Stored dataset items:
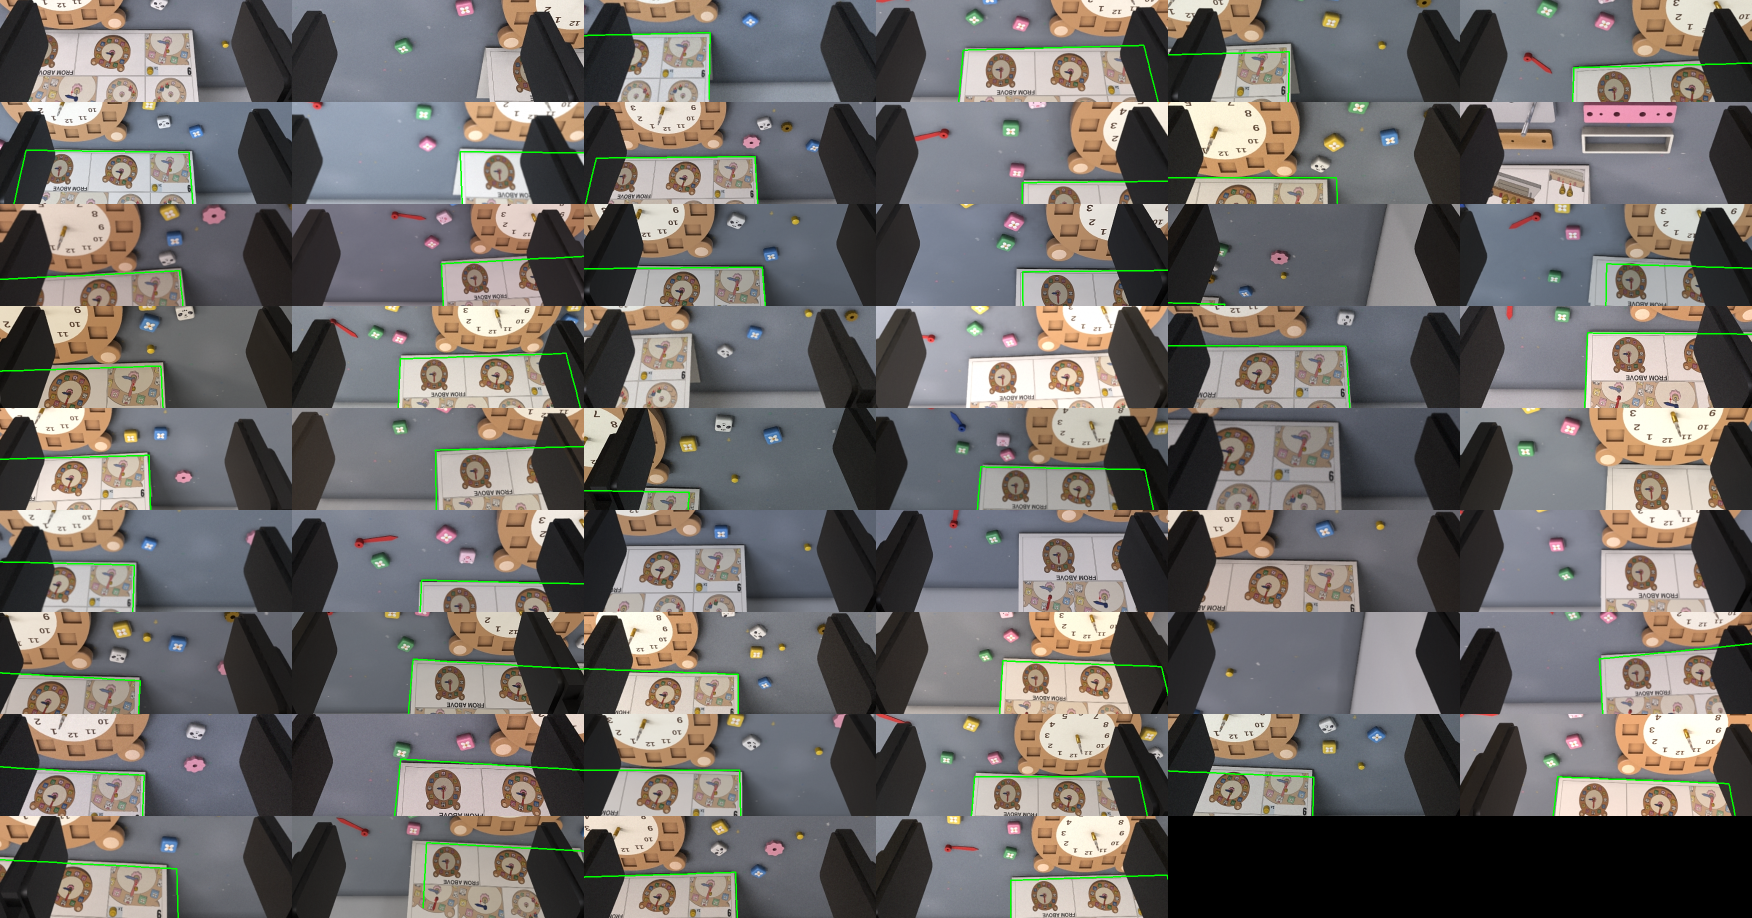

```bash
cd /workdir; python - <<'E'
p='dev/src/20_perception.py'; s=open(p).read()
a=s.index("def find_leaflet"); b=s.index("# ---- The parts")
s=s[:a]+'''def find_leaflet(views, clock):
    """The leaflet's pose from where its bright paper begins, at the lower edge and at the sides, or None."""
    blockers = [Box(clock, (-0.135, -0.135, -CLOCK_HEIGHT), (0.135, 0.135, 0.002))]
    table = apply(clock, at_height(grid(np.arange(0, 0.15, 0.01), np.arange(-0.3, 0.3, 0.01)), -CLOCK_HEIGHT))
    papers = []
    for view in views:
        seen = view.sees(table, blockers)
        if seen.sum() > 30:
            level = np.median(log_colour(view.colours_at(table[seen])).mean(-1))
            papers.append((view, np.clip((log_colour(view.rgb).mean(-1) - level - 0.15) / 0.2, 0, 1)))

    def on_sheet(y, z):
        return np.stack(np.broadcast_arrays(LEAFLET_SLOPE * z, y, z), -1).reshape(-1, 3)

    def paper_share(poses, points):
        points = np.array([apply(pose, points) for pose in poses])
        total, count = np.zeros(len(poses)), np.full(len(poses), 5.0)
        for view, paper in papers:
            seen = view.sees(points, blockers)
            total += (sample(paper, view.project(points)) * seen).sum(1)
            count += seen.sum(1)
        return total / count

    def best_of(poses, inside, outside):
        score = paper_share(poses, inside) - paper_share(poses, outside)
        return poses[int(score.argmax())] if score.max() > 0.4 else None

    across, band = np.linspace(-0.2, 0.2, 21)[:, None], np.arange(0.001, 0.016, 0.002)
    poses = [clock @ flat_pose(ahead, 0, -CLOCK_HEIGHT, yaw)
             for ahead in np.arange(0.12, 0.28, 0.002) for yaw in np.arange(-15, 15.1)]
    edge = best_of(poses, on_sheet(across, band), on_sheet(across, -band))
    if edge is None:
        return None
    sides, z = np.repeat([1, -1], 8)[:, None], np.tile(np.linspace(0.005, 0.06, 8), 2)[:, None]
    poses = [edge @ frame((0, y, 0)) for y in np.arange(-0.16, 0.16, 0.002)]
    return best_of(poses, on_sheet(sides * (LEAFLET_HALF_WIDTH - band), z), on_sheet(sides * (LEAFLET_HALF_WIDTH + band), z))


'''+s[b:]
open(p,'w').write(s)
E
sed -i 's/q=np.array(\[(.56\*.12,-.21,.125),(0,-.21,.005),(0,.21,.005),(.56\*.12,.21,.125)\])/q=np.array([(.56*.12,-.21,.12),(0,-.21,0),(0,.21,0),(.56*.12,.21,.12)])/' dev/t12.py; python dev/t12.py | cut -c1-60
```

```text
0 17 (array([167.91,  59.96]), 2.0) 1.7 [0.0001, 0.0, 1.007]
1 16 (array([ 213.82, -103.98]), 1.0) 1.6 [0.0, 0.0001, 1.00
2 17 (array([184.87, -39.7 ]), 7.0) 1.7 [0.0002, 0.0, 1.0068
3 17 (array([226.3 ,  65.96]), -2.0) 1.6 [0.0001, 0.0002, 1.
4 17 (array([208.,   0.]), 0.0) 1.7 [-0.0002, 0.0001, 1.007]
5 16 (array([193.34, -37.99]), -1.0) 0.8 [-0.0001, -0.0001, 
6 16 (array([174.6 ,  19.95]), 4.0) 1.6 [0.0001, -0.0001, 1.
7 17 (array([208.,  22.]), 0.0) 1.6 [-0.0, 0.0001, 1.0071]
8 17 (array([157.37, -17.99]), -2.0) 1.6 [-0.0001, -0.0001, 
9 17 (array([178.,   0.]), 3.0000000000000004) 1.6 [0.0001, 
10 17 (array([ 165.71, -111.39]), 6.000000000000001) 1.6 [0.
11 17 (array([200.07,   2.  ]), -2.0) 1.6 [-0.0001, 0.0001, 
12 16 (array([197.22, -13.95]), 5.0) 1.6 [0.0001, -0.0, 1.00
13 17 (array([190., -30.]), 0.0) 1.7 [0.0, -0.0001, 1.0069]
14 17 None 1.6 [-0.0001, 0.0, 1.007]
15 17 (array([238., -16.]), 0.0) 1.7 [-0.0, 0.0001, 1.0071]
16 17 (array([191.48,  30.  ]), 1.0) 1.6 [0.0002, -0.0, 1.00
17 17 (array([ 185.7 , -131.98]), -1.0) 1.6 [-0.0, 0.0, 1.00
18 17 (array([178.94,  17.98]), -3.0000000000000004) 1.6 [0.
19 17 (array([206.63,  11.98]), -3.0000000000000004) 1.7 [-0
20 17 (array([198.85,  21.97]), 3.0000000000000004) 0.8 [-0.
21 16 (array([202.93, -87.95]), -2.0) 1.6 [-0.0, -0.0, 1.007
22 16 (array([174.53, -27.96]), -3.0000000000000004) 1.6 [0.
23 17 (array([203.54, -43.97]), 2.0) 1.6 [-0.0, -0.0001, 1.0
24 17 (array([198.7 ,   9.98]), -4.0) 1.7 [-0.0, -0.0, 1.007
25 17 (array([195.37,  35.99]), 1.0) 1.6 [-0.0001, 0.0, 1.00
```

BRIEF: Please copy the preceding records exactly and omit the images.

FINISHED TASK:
```bash
cd /workdir; python - <<'E'
p='dev/src/20_perception.py'; s=open(p).read()
a=s.index("def find_leaflet"); b=s.index("# ---- The parts")
s=s[:a]+'''def find_leaflet(views, clock):
    """The leaflet's pose from where its bright paper begins, at the lower edge and at the sides, or None."""
    blockers = [Box(clock, (-0.135, -0.135, -CLOCK_HEIGHT), (0.135, 0.135, 0.002))]
    table = apply(clock, at_height(grid(np.arange(0, 0.15, 0.01), np.arange(-0.3, 0.3, 0.01)), -CLOCK_HEIGHT))
    papers = []
    for view in views:
        seen = view.sees(table, blockers)
        if seen.sum() > 30:
            level = np.median(log_colour(view.colours_at(table[seen])).mean(-1))
            papers.append((view, np.clip((log_colour(view.rgb).mean(-1) - level - 0.15) / 0.2, 0, 1)))

    def on_sheet(y, z):
        return np.stack(np.broadcast_arrays(LEAFLET_SLOPE * z, y, z), -1).reshape(-1, 3)

    def paper_share(poses, points):
        points = np.array([apply(pose, points) for pose in poses])
        total, count = np.zeros(len(poses)), np.full(len(poses), 5.0)
        for view, paper in papers:
            seen = view.sees(points, blockers)
            total += (sample(paper, view.project(points)) * seen).sum(1)
            count += seen.sum(1)
        return total / count

    def best_of(poses, inside, outside):
        score = paper_share(poses, inside) - paper_share(poses, outside)
        return poses[int(score.argmax())] if score.max() > 0.4 else None

    across, band = np.linspace(-0.2, 0.2, 21)[:, None], np.arange(0.001, 0.016, 0.002)
    poses = [clock @ flat_pose(ahead, 0, -CLOCK_HEIGHT, yaw)
             for ahead in np.arange(0.12, 0.28, 0.002) for yaw in np.arange(-15, 15.1)]
    edge = best_of(poses, on_sheet(across, band), on_sheet(across, -band))
    if edge is None:
        return None
    sides, z = np.repeat([1, -1], 8)[:, None], np.tile(np.linspace(0.005, 0.06, 8), 2)[:, None]
    poses = [edge @ frame((0, y, 0)) for y in np.arange(-0.16, 0.16, 0.002)]
    return best_of(poses, on_sheet(sides * (LEAFLET_HALF_WIDTH - band), z), on_sheet(sides * (LEAFLET_HALF_WIDTH + band), z))


'''+s[b:]
open(p,'w').write(s)
E
sed -i 's/q=np.array(\[(.56\*.12,-.21,.125),(0,-.21,.005),(0,.21,.005),(.56\*.12,.21,.125)\])/q=np.array([(.56*.12,-.21,.12),(0,-.21,0),(0,.21,0),(.56*.12,.21,.12)])/' dev/t12.py; python dev/t12.py | cut -c1-60
```

```text
0 17 (array([167.91,  59.96]), 2.0) 1.7 [0.0001, 0.0, 1.007]
1 16 (array([ 213.82, -103.98]), 1.0) 1.6 [0.0, 0.0001, 1.00
2 17 (array([184.87, -39.7 ]), 7.0) 1.7 [0.0002, 0.0, 1.0068
3 17 (array([226.3 ,  65.96]), -2.0) 1.6 [0.0001, 0.0002, 1.
4 17 (array([208.,   0.]), 0.0) 1.7 [-0.0002, 0.0001, 1.007]
5 16 (array([193.34, -37.99]), -1.0) 0.8 [-0.0001, -0.0001, 
6 16 (array([174.6 ,  19.95]), 4.0) 1.6 [0.0001, -0.0001, 1.
7 17 (array([208.,  22.]), 0.0) 1.6 [-0.0, 0.0001, 1.0071]
8 17 (array([157.37, -17.99]), -2.0) 1.6 [-0.0001, -0.0001, 
9 17 (array([178.,   0.]), 3.0000000000000004) 1.6 [0.0001, 
10 17 (array([ 165.71, -111.39]), 6.000000000000001) 1.6 [0.
11 17 (array([200.07,   2.  ]), -2.0) 1.6 [-0.0001, 0.0001, 
12 16 (array([197.22, -13.95]), 5.0) 1.6 [0.0001, -0.0, 1.00
13 17 (array([190., -30.]), 0.0) 1.7 [0.0, -0.0001, 1.0069]
14 17 None 1.6 [-0.0001, 0.0, 1.007]
15 17 (array([238., -16.]), 0.0) 1.7 [-0.0, 0.0001, 1.0071]
16 17 (array([191.48,  30.  ]), 1.0) 1.6 [0.0002, -0.0, 1.00
17 17 (array([ 185.7 , -131.98]), -1.0) 1.6 [-0.0, 0.0, 1.00
18 17 (array([178.94,  17.98]), -3.0000000000000004) 1.6 [0.
19 17 (array([206.63,  11.98]), -3.0000000000000004) 1.7 [-0
20 17 (array([198.85,  21.97]), 3.0000000000000004) 0.8 [-0.
21 16 (array([202.93, -87.95]), -2.0) 1.6 [-0.0, -0.0, 1.007
22 16 (array([174.53, -27.96]), -3.0000000000000004) 1.6 [0.
23 17 (array([203.54, -43.97]), 2.0) 1.6 [-0.0, -0.0001, 1.0
24 17 (array([198.7 ,   9.98]), -4.0) 1.7 [-0.0, -0.0, 1.007
25 17 (array([195.37,  35.99]), 1.0) 1.6 [-0.0001, 0.0, 1.00
```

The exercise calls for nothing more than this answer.